Lihat ke Halaman Asli

James P Pardede

Freelancer

Ayo ke Danau Toba, Tapi Ingat Jangan Buang Sampah Sembarangan Ya?

Diperbarui: 17 November 2018   23:36

Kompasiana adalah platform blog. Konten ini menjadi tanggung jawab bloger dan tidak mewakili pandangan redaksi Kompas.

Danau Toba - James P Pardede

Apa yang menarik saat Anda mengunjungi objek wisata Danau Toba ? Danau yang bersinggungan langsung dengan 7 kabupaten ini (Toba Samosir, Simalungun, Samosir, Tapanuli Utara, Humbang Hasundutan, Karo dan Dairi) memiliki daya pikat yang sangat luar biasa. Dipandang dari sisi mana pun dari 7 kabupatwn ini, Danau Toba tetap sangat indah.

Yang membuat danau ini kurang indah adalah masih kurangnya kesadaran masyarakat sekitar danau dalam membuang sampah, tidak hanya penduduk sekitar danau, pengunjung yang datang ke kawasan wisata ini pun ikut latah membuang sampah sembarangan.

Saat berada di kota Parapat, Kabupaten Simalungun, di lapangan luas yang berada sangat dekat dengan danau, ada ikon danau ini dengan tulisan "I Love Danau Toba" dan menjadi rebutan wisatawan lokal untuk foto selfie atau sekadar mengabadikan keberadaannya di Danau Toba, Parapat.

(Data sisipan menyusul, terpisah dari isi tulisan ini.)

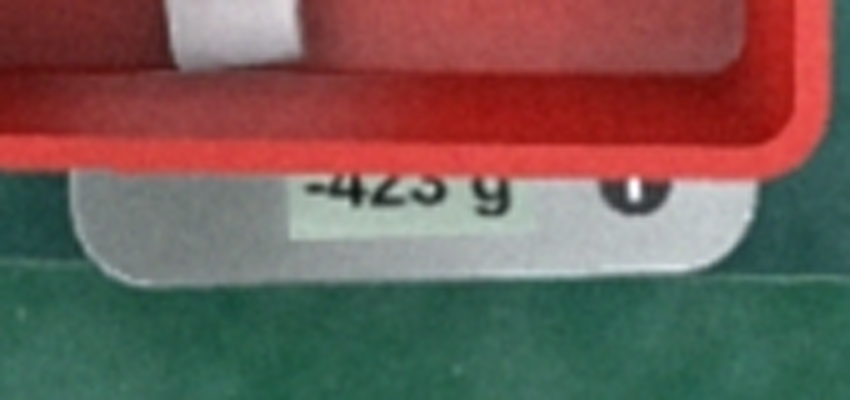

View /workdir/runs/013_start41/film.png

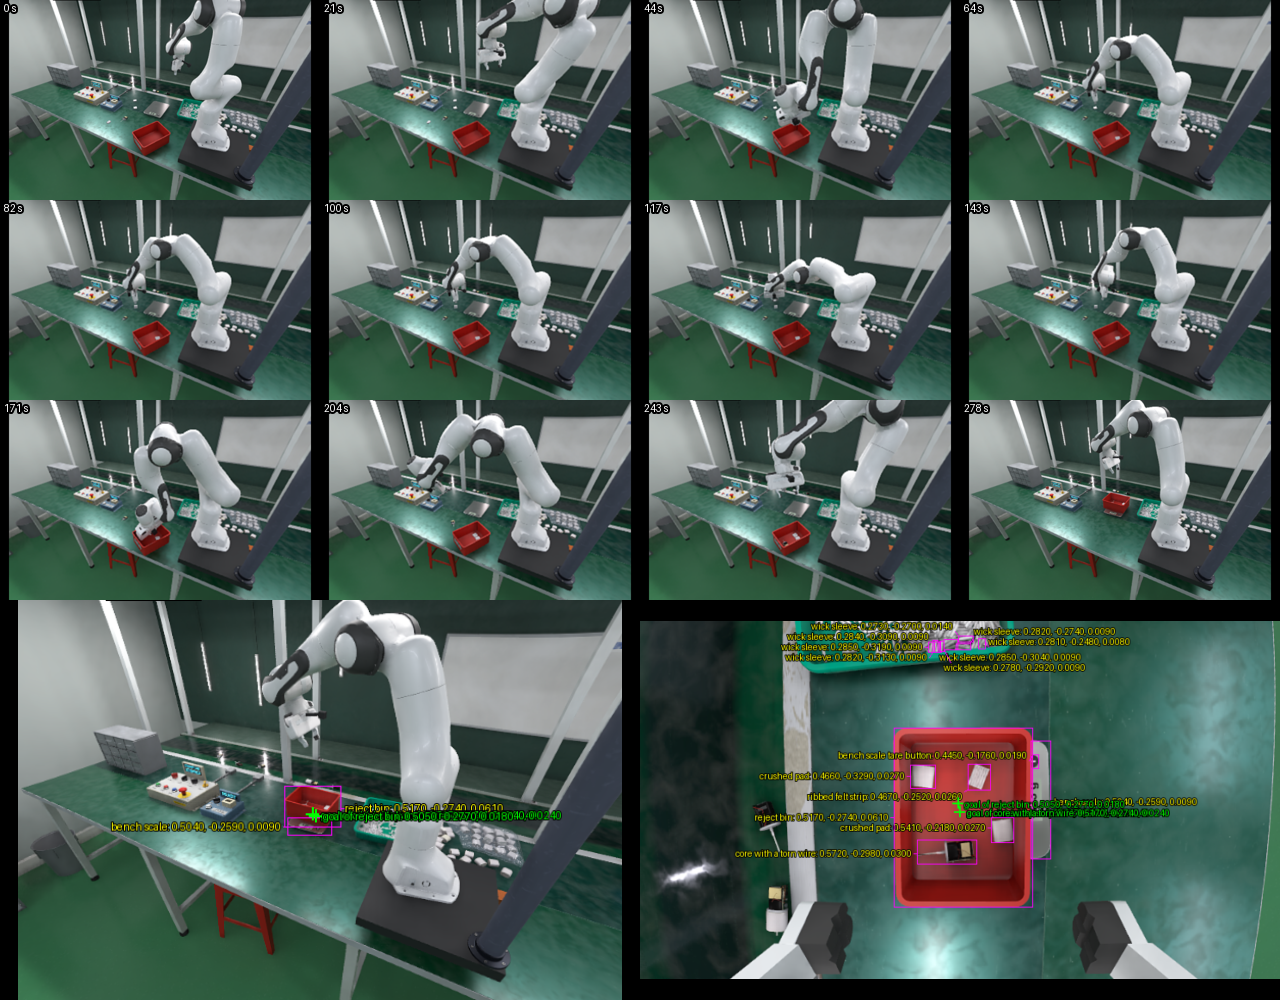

Lalu update status di media sosial dan menyampaikan keindahan danau ini. Di kawasan ikon ini banyak sampah berserakan, apakah disengaja atau karena latah banyak juga pengunjung yang membuang sampah sembarangan ke danau, terutama yang melakukan perjalanan naik kapal motor, tak perlu heran kalau penumpangnya banyak yang membuang sampah ke danau.

Danau Toba yang sedang berbenah, semua kabupaten yang bersinggungan langsung dengan danau ini juga berlomba-lomba untuk mempromosikan objek wisatanya. Beberapa acara digelar untuk menarik minat pengunjung datang ke Danau Toba. Kabupaten Samosir misalnya, menggelar berbagai event yang melibatkan masyarakat sekitar. Mulai dari konser musik, lomba volley pantai di Parbaba, lomba solu bolon serta pertandingan olahraga lainnya.

Sehebat apa pun promosi wisata yang dilakukan masing-masing Pemerintah Kabupaten, ada baiknya jangan sampai melupakan hal kecil tapi memiliki dampak yang besar, yaitu masalah sampah dan keramah tamahan masyarakat pelaku wisata di kawasan Danau Toba.

Budaya membuang sampah pada tempatnya harus ditanamkan kepada generasi berikutnya yang akan merawat keberlangsungan Danau Toba sebagai aset wisata menarik bagi Sumatera Utara. Masyarakat sebagai pelaku wisata juga perlu diedukasi dan diberi pengarahan, bahwa pengunjung yang datang ke kawasan Danau Toba dilayani dengan sepenuh hati, bukan dengan cara-cara lama yang membuat pengunjung tak betah dan jera untuk datang lagi.

Upaya penyadaran dan sosialisasi terkait dengan masalah sampah di Danau Toba, terutama sampah plastik sudah dilakukan secara berkesinambungan oleh pegiat lingkungan dan LSM lingkungan. Keramba jaring apung yang selama inj ikut berperan dalam mengotori air danau perlu mendapat perhatian seriua dari berbagai kalangan.

Sepuluh atau lima belas tahun lalu, kalau mandi di Danau Toba masih enak dan segar. Kita tidak takut karena airnya masih bersih. Sangat jauh berbeda dengan kondisi sekarang, kalau mau mandi di danau inj ada perasaan takut gatal, airnya kotor dan sampah plastik banyak yang terombang-ambing.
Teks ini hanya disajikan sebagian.